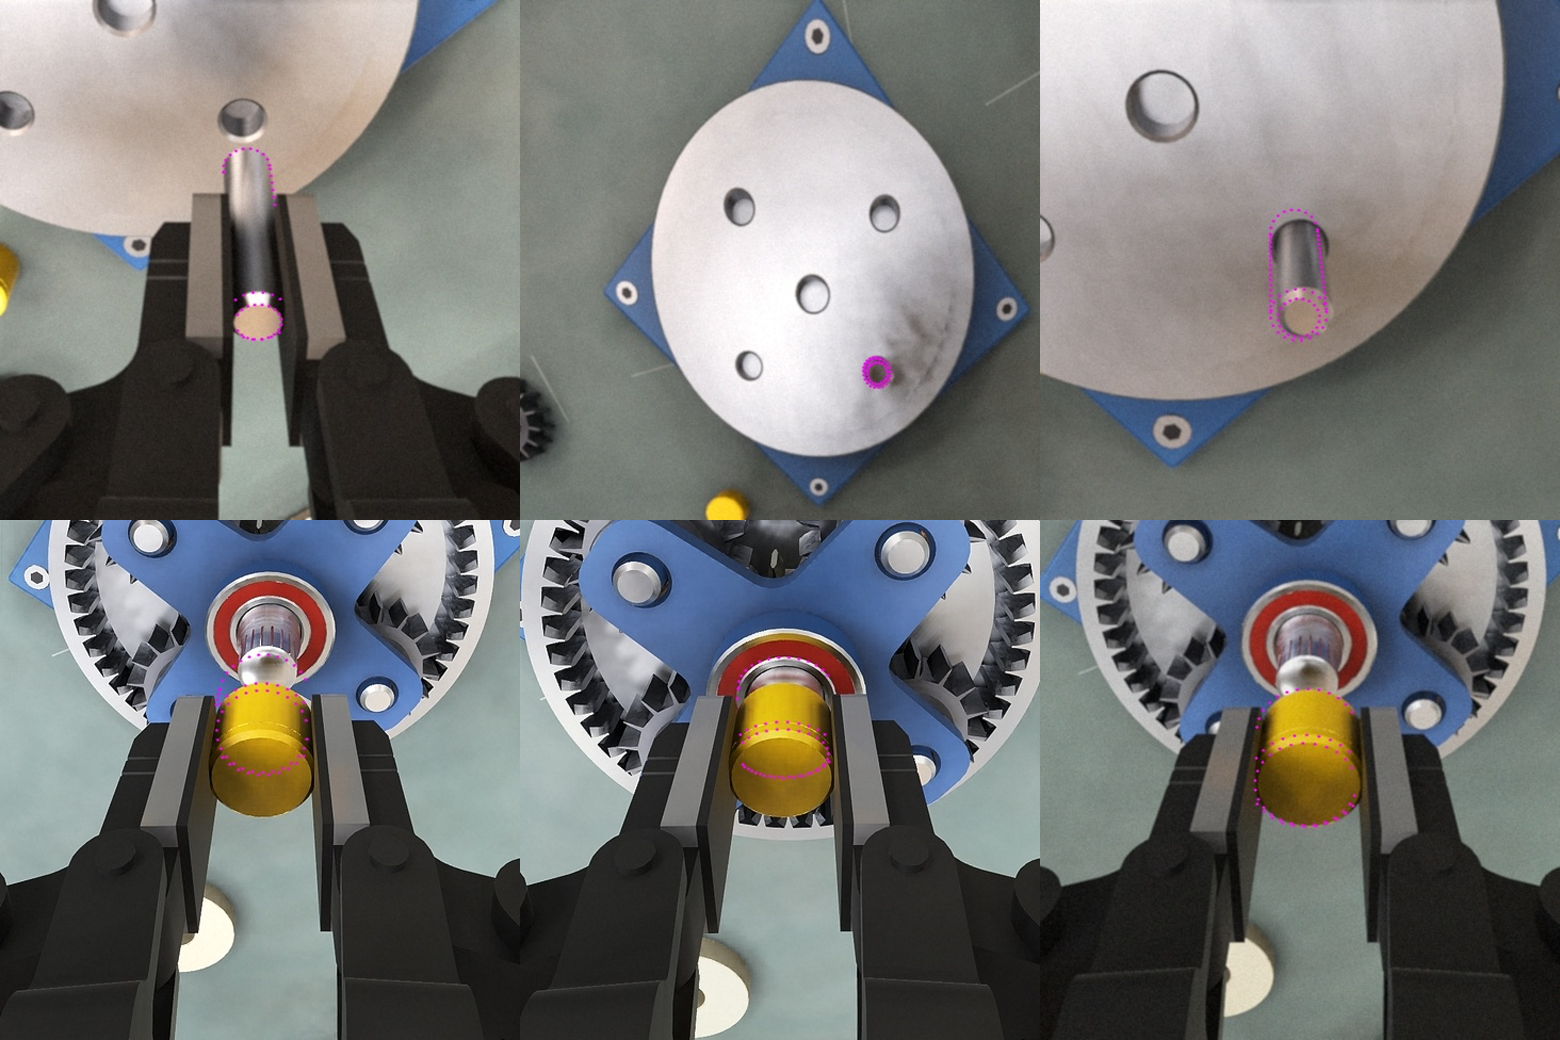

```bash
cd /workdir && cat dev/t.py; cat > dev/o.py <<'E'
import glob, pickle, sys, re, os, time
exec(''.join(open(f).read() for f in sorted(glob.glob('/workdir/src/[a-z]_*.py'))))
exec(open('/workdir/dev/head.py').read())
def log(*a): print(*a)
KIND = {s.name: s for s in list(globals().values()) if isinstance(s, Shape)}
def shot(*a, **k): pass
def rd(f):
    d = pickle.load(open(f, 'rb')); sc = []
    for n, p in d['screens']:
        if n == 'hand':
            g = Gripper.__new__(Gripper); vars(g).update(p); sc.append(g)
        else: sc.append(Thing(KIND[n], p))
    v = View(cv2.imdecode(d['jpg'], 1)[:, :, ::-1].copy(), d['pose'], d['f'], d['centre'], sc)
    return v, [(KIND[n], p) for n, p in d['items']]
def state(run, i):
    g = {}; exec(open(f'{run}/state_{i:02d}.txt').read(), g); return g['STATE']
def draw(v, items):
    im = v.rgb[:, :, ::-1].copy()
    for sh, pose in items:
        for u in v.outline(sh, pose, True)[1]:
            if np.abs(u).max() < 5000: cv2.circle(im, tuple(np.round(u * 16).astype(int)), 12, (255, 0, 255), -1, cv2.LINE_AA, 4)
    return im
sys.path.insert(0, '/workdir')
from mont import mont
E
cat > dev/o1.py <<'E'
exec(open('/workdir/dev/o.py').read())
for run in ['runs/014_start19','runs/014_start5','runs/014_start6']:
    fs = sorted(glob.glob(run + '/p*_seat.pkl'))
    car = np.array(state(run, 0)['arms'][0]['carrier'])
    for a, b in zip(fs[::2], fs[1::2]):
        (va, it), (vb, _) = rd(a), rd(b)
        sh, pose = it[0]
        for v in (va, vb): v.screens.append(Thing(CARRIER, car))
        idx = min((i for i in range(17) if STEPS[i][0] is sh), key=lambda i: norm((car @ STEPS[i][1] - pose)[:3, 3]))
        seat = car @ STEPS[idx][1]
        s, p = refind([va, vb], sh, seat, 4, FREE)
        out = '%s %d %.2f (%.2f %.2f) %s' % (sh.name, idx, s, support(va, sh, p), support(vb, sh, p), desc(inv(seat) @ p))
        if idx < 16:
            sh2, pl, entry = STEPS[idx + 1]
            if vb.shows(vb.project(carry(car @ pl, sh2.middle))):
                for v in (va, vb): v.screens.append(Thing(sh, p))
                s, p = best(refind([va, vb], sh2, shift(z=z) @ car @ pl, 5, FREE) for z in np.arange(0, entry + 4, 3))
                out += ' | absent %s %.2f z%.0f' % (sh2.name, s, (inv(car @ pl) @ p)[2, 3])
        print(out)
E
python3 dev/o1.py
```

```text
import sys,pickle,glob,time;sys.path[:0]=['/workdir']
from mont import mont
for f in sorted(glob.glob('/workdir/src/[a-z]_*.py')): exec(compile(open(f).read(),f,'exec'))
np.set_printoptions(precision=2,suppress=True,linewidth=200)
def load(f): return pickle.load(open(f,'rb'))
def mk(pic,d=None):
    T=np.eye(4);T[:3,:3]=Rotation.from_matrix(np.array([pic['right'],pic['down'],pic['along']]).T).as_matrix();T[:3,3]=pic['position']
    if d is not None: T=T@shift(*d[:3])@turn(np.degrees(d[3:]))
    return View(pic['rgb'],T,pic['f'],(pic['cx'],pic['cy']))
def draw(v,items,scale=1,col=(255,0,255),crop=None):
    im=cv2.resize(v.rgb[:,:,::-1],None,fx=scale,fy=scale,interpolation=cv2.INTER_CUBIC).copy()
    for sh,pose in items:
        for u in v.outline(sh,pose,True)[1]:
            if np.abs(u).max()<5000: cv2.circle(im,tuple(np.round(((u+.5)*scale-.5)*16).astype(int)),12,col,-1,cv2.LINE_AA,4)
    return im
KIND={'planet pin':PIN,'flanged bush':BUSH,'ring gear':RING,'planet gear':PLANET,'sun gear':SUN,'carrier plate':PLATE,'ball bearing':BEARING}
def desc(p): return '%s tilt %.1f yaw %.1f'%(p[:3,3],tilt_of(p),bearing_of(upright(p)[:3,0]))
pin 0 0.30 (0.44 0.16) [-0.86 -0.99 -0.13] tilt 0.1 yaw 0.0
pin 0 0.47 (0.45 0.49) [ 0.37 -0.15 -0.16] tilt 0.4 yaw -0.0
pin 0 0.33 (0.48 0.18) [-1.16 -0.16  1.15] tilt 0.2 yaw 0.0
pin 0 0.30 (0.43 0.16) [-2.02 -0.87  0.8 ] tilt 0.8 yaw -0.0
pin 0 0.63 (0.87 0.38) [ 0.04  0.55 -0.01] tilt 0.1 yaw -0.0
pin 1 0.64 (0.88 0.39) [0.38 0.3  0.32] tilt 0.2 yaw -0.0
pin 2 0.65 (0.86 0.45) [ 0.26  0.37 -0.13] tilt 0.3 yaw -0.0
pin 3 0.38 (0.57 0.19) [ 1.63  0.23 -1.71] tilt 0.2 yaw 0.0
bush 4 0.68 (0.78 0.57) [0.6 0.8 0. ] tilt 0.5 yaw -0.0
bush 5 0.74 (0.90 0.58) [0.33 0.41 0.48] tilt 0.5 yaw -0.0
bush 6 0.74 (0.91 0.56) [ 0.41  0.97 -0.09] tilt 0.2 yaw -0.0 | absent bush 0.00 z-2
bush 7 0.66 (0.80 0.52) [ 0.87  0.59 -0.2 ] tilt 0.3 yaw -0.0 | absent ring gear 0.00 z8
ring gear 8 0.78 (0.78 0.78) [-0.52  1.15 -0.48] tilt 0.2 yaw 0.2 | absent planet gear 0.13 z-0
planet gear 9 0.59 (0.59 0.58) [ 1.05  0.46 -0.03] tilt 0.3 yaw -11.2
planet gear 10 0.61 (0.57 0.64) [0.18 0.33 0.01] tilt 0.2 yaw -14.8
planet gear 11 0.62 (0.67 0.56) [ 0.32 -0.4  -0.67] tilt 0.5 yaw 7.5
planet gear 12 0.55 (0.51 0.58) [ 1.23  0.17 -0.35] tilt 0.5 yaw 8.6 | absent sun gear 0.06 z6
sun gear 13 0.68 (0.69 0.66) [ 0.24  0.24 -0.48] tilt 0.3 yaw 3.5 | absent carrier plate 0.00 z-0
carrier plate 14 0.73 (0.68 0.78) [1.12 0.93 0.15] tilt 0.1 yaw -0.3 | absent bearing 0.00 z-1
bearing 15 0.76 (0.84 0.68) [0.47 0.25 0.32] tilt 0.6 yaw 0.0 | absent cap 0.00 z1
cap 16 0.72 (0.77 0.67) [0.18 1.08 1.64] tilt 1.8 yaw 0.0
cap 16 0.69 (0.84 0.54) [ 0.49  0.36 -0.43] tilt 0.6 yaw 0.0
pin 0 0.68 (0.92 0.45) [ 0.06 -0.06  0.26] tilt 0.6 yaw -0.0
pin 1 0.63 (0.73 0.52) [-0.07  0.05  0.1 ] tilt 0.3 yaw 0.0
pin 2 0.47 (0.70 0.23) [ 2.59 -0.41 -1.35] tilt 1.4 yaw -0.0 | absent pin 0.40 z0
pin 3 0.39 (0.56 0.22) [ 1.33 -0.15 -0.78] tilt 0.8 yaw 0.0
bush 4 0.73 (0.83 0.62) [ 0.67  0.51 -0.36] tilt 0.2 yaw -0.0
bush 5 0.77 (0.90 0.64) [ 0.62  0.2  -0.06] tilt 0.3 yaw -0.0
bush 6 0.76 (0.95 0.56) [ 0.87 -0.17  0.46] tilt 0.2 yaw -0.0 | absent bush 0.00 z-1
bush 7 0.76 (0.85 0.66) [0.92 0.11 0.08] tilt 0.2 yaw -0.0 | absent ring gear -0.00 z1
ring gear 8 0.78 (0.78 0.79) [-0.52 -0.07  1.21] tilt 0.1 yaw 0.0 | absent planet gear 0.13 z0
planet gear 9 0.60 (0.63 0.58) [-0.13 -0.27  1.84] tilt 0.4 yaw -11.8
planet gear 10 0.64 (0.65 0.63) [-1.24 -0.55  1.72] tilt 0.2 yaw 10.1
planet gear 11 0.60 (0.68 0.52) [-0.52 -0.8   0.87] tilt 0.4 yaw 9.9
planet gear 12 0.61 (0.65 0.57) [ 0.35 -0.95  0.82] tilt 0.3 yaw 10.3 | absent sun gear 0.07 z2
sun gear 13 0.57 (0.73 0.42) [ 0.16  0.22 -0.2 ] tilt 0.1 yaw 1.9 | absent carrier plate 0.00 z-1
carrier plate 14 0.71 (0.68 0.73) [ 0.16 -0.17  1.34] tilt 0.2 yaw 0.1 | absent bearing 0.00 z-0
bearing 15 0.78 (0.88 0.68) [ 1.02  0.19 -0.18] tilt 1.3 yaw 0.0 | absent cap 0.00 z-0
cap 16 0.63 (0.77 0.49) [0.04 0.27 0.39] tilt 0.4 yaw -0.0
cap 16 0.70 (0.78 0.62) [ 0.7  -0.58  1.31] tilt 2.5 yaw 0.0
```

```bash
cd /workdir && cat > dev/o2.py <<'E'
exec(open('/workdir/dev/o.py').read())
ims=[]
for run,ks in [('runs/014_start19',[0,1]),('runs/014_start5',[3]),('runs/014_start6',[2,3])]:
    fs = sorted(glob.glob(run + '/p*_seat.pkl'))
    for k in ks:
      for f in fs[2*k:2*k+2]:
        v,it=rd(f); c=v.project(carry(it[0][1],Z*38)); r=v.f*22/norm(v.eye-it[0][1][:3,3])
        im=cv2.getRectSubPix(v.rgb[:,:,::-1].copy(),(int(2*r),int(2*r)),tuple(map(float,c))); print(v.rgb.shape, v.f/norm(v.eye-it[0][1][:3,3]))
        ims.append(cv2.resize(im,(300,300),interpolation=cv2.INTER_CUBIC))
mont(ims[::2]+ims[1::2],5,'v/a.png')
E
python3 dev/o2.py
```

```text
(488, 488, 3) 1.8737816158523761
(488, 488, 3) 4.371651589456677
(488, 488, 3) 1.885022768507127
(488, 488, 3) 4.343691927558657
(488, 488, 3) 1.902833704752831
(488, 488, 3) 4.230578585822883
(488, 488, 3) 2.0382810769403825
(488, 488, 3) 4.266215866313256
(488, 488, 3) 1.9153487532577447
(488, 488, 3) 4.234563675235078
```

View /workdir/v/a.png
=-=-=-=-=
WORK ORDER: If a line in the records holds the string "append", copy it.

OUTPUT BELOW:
            g = Gripper.__new__(Gripper); vars(g).update(p); sc.append(g)
        else: sc.append(Thing(KIND[n], p))
        for v in (va, vb): v.screens.append(Thing(CARRIER, car))
                for v in (va, vb): v.screens.append(Thing(sh, p))
        ims.append(cv2.resize(im,(300,300),interpolation=cv2.INTER_CUBIC))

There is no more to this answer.